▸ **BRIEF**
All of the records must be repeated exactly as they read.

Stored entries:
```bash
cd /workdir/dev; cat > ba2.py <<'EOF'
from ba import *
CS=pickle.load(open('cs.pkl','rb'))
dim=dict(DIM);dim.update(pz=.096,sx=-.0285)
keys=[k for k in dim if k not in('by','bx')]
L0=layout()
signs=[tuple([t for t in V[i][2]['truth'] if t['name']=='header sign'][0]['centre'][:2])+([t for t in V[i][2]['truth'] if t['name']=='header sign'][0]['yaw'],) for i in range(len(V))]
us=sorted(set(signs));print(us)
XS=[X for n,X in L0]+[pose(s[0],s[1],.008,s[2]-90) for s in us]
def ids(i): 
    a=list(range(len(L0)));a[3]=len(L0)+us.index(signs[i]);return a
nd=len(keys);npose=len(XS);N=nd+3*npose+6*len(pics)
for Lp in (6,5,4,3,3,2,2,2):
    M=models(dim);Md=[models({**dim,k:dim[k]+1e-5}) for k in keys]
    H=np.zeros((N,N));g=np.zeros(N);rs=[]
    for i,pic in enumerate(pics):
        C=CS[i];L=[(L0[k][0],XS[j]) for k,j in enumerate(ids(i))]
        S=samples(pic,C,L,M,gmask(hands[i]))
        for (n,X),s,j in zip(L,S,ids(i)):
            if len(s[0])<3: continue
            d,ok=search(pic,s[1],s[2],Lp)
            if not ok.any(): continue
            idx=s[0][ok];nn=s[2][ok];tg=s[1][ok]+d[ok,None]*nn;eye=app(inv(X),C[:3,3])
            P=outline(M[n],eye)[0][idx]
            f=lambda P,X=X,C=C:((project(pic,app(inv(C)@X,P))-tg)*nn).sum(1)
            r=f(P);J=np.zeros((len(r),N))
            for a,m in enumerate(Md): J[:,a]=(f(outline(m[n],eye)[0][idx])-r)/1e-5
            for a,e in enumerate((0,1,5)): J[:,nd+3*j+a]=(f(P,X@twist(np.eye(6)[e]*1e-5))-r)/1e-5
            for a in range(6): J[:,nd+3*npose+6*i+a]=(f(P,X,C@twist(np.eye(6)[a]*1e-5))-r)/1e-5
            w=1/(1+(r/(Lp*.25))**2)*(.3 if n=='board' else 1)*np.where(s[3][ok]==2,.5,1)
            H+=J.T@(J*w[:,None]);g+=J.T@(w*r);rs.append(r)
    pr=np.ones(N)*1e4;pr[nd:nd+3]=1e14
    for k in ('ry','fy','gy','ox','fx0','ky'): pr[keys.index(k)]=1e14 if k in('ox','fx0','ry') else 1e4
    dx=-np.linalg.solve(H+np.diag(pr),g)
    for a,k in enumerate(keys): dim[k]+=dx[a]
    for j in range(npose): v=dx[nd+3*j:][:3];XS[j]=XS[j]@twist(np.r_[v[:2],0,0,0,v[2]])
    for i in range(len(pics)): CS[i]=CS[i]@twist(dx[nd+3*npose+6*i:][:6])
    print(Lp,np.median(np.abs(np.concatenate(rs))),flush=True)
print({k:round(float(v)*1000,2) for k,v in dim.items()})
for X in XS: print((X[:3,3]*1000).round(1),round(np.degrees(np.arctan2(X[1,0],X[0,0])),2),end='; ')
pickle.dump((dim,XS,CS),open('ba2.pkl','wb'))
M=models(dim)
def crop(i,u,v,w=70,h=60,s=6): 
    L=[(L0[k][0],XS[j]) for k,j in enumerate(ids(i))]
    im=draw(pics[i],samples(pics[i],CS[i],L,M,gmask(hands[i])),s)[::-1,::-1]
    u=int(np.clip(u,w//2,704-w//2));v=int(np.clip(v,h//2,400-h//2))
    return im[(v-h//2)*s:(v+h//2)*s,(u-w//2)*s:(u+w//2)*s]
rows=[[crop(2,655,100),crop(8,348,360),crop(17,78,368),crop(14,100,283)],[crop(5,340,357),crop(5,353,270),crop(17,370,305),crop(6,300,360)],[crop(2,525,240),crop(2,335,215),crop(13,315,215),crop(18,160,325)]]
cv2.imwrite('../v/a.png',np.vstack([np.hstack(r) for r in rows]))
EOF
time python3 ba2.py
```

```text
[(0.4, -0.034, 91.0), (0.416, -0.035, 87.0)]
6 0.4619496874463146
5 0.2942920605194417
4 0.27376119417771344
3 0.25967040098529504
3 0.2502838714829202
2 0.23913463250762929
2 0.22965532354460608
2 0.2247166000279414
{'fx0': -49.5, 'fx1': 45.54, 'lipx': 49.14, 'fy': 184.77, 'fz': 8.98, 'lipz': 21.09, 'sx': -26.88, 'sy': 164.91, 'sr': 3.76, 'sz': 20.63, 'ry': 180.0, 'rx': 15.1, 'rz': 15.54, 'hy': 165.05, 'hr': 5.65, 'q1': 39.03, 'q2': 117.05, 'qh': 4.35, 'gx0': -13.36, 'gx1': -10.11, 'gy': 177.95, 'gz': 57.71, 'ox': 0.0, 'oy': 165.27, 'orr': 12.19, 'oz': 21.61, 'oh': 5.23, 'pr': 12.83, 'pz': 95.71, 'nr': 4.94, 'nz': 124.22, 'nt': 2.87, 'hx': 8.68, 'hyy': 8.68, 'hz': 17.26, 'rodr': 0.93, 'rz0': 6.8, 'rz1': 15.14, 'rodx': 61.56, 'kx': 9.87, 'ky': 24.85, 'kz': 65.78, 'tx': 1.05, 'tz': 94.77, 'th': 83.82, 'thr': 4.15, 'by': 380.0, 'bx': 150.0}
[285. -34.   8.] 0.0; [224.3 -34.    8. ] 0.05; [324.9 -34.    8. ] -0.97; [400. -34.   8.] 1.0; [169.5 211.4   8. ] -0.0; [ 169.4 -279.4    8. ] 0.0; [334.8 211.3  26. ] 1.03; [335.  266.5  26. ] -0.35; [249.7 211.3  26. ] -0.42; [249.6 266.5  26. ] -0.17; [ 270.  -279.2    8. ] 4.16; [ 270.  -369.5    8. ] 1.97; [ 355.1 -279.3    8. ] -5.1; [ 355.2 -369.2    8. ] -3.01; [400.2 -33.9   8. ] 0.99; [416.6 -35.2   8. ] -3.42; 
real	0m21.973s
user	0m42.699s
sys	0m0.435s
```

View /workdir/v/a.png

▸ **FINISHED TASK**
```bash
cd /workdir/dev; cat > ba2.py <<'EOF'
from ba import *
CS=pickle.load(open('cs.pkl','rb'))
dim=dict(DIM);dim.update(pz=.096,sx=-.0285)
keys=[k for k in dim if k not in('by','bx')]
L0=layout()
signs=[tuple([t for t in V[i][2]['truth'] if t['name']=='header sign'][0]['centre'][:2])+([t for t in V[i][2]['truth'] if t['name']=='header sign'][0]['yaw'],) for i in range(len(V))]
us=sorted(set(signs));print(us)
XS=[X for n,X in L0]+[pose(s[0],s[1],.008,s[2]-90) for s in us]
def ids(i): 
    a=list(range(len(L0)));a[3]=len(L0)+us.index(signs[i]);return a
nd=len(keys);npose=len(XS);N=nd+3*npose+6*len(pics)
for Lp in (6,5,4,3,3,2,2,2):
    M=models(dim);Md=[models({**dim,k:dim[k]+1e-5}) for k in keys]
    H=np.zeros((N,N));g=np.zeros(N);rs=[]
    for i,pic in enumerate(pics):
        C=CS[i];L=[(L0[k][0],XS[j]) for k,j in enumerate(ids(i))]
        S=samples(pic,C,L,M,gmask(hands[i]))
        for (n,X),s,j in zip(L,S,ids(i)):
            if len(s[0])<3: continue
            d,ok=search(pic,s[1],s[2],Lp)
            if not ok.any(): continue
            idx=s[0][ok];nn=s[2][ok];tg=s[1][ok]+d[ok,None]*nn;eye=app(inv(X),C[:3,3])
            P=outline(M[n],eye)[0][idx]
            f=lambda P,X=X,C=C:((project(pic,app(inv(C)@X,P))-tg)*nn).sum(1)
            r=f(P);J=np.zeros((len(r),N))
            for a,m in enumerate(Md): J[:,a]=(f(outline(m[n],eye)[0][idx])-r)/1e-5
            for a,e in enumerate((0,1,5)): J[:,nd+3*j+a]=(f(P,X@twist(np.eye(6)[e]*1e-5))-r)/1e-5
            for a in range(6): J[:,nd+3*npose+6*i+a]=(f(P,X,C@twist(np.eye(6)[a]*1e-5))-r)/1e-5
            w=1/(1+(r/(Lp*.25))**2)*(.3 if n=='board' else 1)*np.where(s[3][ok]==2,.5,1)
            H+=J.T@(J*w[:,None]);g+=J.T@(w*r);rs.append(r)
    pr=np.ones(N)*1e4;pr[nd:nd+3]=1e14
    for k in ('ry','fy','gy','ox','fx0','ky'): pr[keys.index(k)]=1e14 if k in('ox','fx0','ry') else 1e4
    dx=-np.linalg.solve(H+np.diag(pr),g)
    for a,k in enumerate(keys): dim[k]+=dx[a]
    for j in range(npose): v=dx[nd+3*j:][:3];XS[j]=XS[j]@twist(np.r_[v[:2],0,0,0,v[2]])
    for i in range(len(pics)): CS[i]=CS[i]@twist(dx[nd+3*npose+6*i:][:6])
    print(Lp,np.median(np.abs(np.concatenate(rs))),flush=True)
print({k:round(float(v)*1000,2) for k,v in dim.items()})
for X in XS: print((X[:3,3]*1000).round(1),round(np.degrees(np.arctan2(X[1,0],X[0,0])),2),end='; ')
pickle.dump((dim,XS,CS),open('ba2.pkl','wb'))
M=models(dim)
def crop(i,u,v,w=70,h=60,s=6): 
    L=[(L0[k][0],XS[j]) for k,j in enumerate(ids(i))]
    im=draw(pics[i],samples(pics[i],CS[i],L,M,gmask(hands[i])),s)[::-1,::-1]
    u=int(np.clip(u,w//2,704-w//2));v=int(np.clip(v,h//2,400-h//2))
    return im[(v-h//2)*s:(v+h//2)*s,(u-w//2)*s:(u+w//2)*s]
rows=[[crop(2,655,100),crop(8,348,360),crop(17,78,368),crop(14,100,283)],[crop(5,340,357),crop(5,353,270),crop(17,370,305),crop(6,300,360)],[crop(2,525,240),crop(2,335,215),crop(13,315,215),crop(18,160,325)]]
cv2.imwrite('../v/a.png',np.vstack([np.hstack(r) for r in rows]))
EOF
time python3 ba2.py
```

```text
[(0.4, -0.034, 91.0), (0.416, -0.035, 87.0)]
6 0.4619496874463146
5 0.2942920605194417
4 0.27376119417771344
3 0.25967040098529504
3 0.2502838714829202
2 0.23913463250762929
2 0.22965532354460608
2 0.2247166000279414
{'fx0': -49.5, 'fx1': 45.54, 'lipx': 49.14, 'fy': 184.77, 'fz': 8.98, 'lipz': 21.09, 'sx': -26.88, 'sy': 164.91, 'sr': 3.76, 'sz': 20.63, 'ry': 180.0, 'rx': 15.1, 'rz': 15.54, 'hy': 165.05, 'hr': 5.65, 'q1': 39.03, 'q2': 117.05, 'qh': 4.35, 'gx0': -13.36, 'gx1': -10.11, 'gy': 177.95, 'gz': 57.71, 'ox': 0.0, 'oy': 165.27, 'orr': 12.19, 'oz': 21.61, 'oh': 5.23, 'pr': 12.83, 'pz': 95.71, 'nr': 4.94, 'nz': 124.22, 'nt': 2.87, 'hx': 8.68, 'hyy': 8.68, 'hz': 17.26, 'rodr': 0.93, 'rz0': 6.8, 'rz1': 15.14, 'rodx': 61.56, 'kx': 9.87, 'ky': 24.85, 'kz': 65.78, 'tx': 1.05, 'tz': 94.77, 'th': 83.82, 'thr': 4.15, 'by': 380.0, 'bx': 150.0}
[285. -34.   8.] 0.0; [224.3 -34.    8. ] 0.05; [324.9 -34.    8. ] -0.97; [400. -34.   8.] 1.0; [169.5 211.4   8. ] -0.0; [ 169.4 -279.4    8. ] 0.0; [334.8 211.3  26. ] 1.03; [335.  266.5  26. ] -0.35; [249.7 211.3  26. ] -0.42; [249.6 266.5  26. ] -0.17; [ 270.  -279.2    8. ] 4.16; [ 270.  -369.5    8. ] 1.97; [ 355.1 -279.3    8. ] -5.1; [ 355.2 -369.2    8. ] -3.01; [400.2 -33.9   8. ] 0.99; [416.6 -35.2   8. ] -3.42; 
real	0m21.973s
user	0m42.699s
sys	0m0.435s
```

View /workdir/v/a.png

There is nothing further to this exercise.